ENERJİDE RUSYA’YA BAĞIMLILIK AZALDI
Genel olarak bakıldığında iki ülke arasındaki ticari ilişkilerde enerji ithalatı ön plana çıkıyor. Rusya’dan şu anda, Karadeniz’in altına döşenen boru hatları üzerinden (Mavi Akım ve TürkAkım) gaz ithalatı yapılıyor. Verilere göre 2017 yılında toplam 55 milyar 249 milyon metreküp doğalgaz ithalatının yüzde 51,93’ü Rusya’dan gerçekleştirildi. 2018 yılında 50 milyar 360 milyon metreküp doğalgaz ithal edildi. Bunun, yaklaşık yüzde 47’si Rusya’dan satın alındı. 2019 yılında gaz ithalatı 45 milyar 207 milyon metreküpe geriledi. Rusya’dan sadece 15 milyar 185 milyon metreküp gaz ithal edildi. Bu ülkenin toplam ithalat içindeki payı yüzde 33,5’e kadar indi.
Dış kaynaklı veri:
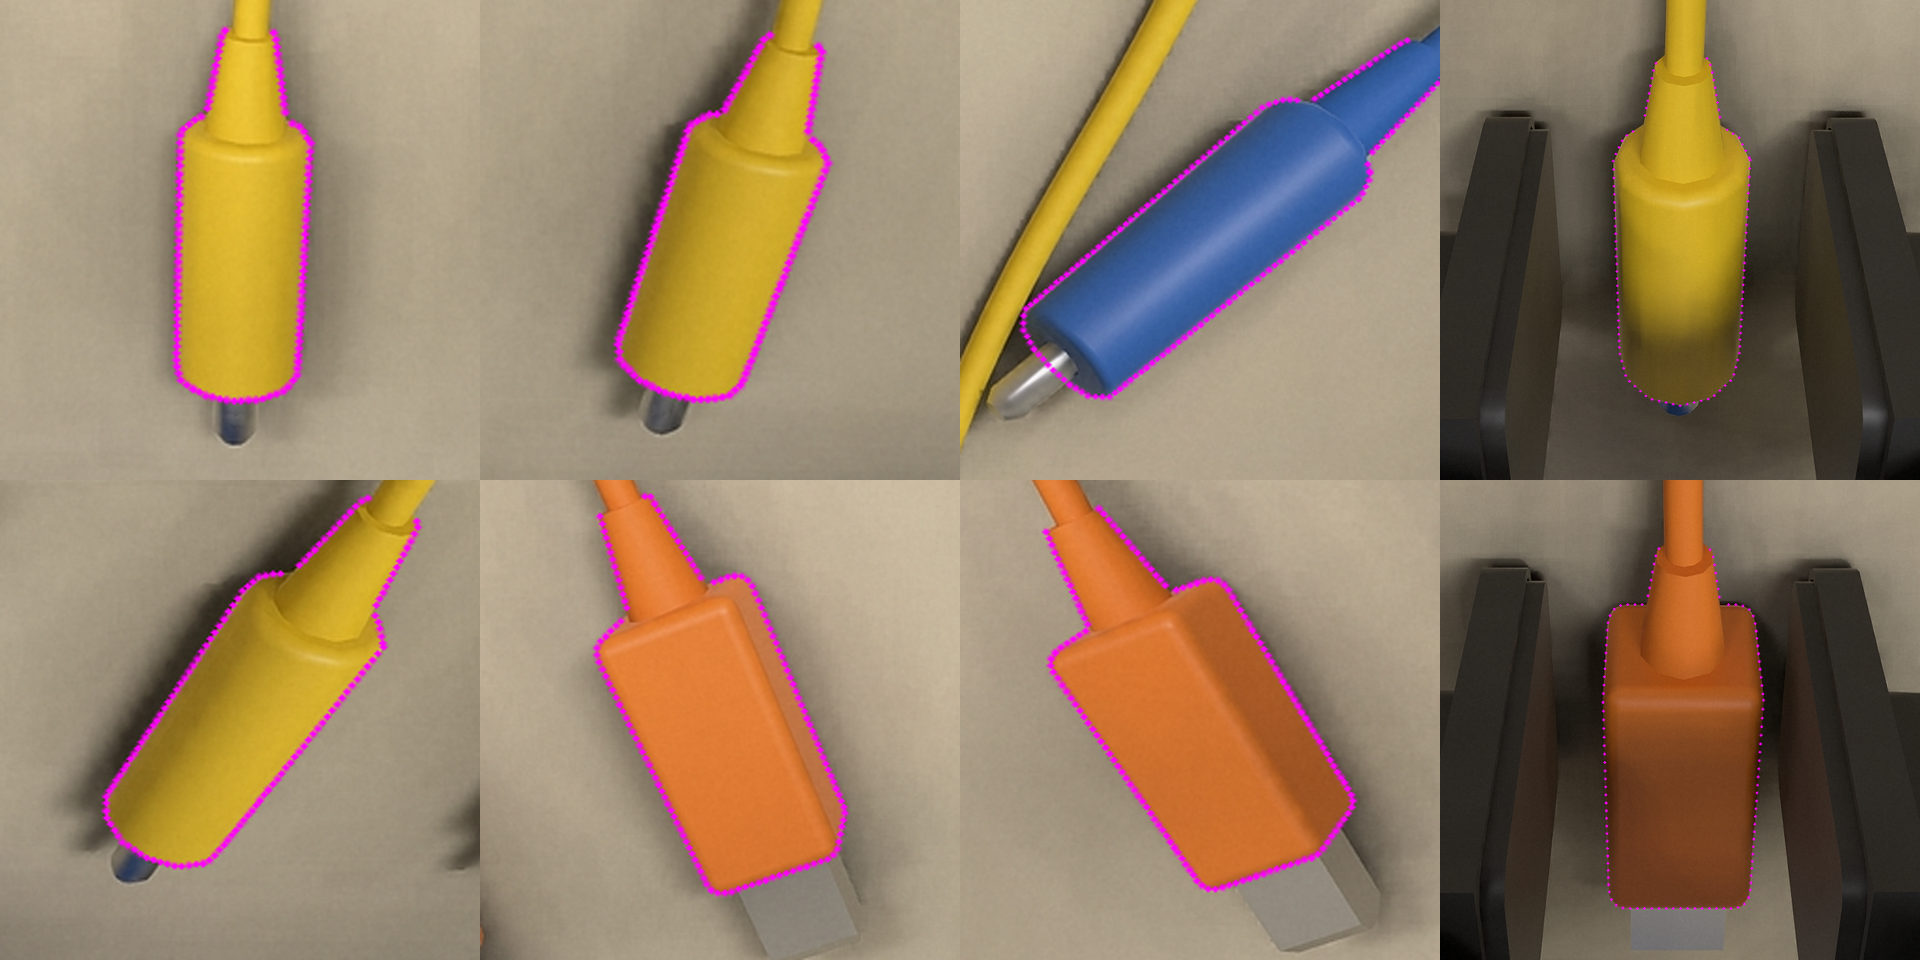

YENİLENEBİLİR ENERJİ VE LNG ETKİSİ
Türkiye, bu süreçte daha ekonomik olan LNG’ye (sıvılaştırılmış gaz) yöneldi. ABD, Katar ve Cezayir gibi ülkelerden sıvılaştırılmış doğalgaz (LNG) satın alıyoruz. LNG, deniz yoluyla tankerlerle taşınıyor ve tesislerde gazlaştırılıyor. Bu gaz daha sonra BOTAŞ’ın ulusal boru hattı şebekesine veriliyor. 2019’da 44,5 milyar metreküplük doğalgaz ithalat edilirken, bunun yüzde 27’sini yani 12 milyar metreküplük kısmı sıvılaştırılmış doğalgaz (LNG) oluşturdu. Rusya’dan 2019’da yapılan doğalgaz ithalatındaki düşüşü değerlendiren sektör uzmanları; uluslararası piyasalarda LNG fiyatlarında düşük seviyelerin devam etmesinin beklendiğini belirterek, Türkiye’nin, pahalı Rus gazının yerine düşük fiyatlı LNG ithalatına yönelmesinin dönemsel bir gelişmenin ötesinde, kalıcı hâle gelebileceğine dikkati çekiyor.

AKKUYU VE S-400 FAKTÖRÜ
Diğer taraftan yenilenebilir enerji yatırımları da Türkiye’nin elini güçlendiren diğer bir unsur. 2019 sonu itibarıyla elektrik üretiminin yüzde 62’sinin yerli ve yenilenebilir kaynaklardan karşılanırken yenilenebilir kurulu güç 44 bin 767 megavata ulaştı. Kurulu gücün yüzde 49’u yani neredeyse yarısı yenilenebilir kaynaklardan oluştu.
Enerji ithalatında bağımlılık azalırken Akkuyu nükleer santrali projesi ise enerji üretiminde Rusya’ya olan bağımlılığı artırıyor. Akkuyu nükleer santralinin yapımı bittiğinde maliyetinin 20 milyar doları bulacağı, buna toplam maliyeti 2,5 milyar doları bulan S-400 hava savunma sistemleri de eklendiğinde ekonomik ilişkilerin daha girift bir hâl alacağı belirtiliyor. Ancak Türkiye enerjide olduğu gibi savunma sanayiinde de dışı bağımlılığı bitirmek için kararlı görünüyor.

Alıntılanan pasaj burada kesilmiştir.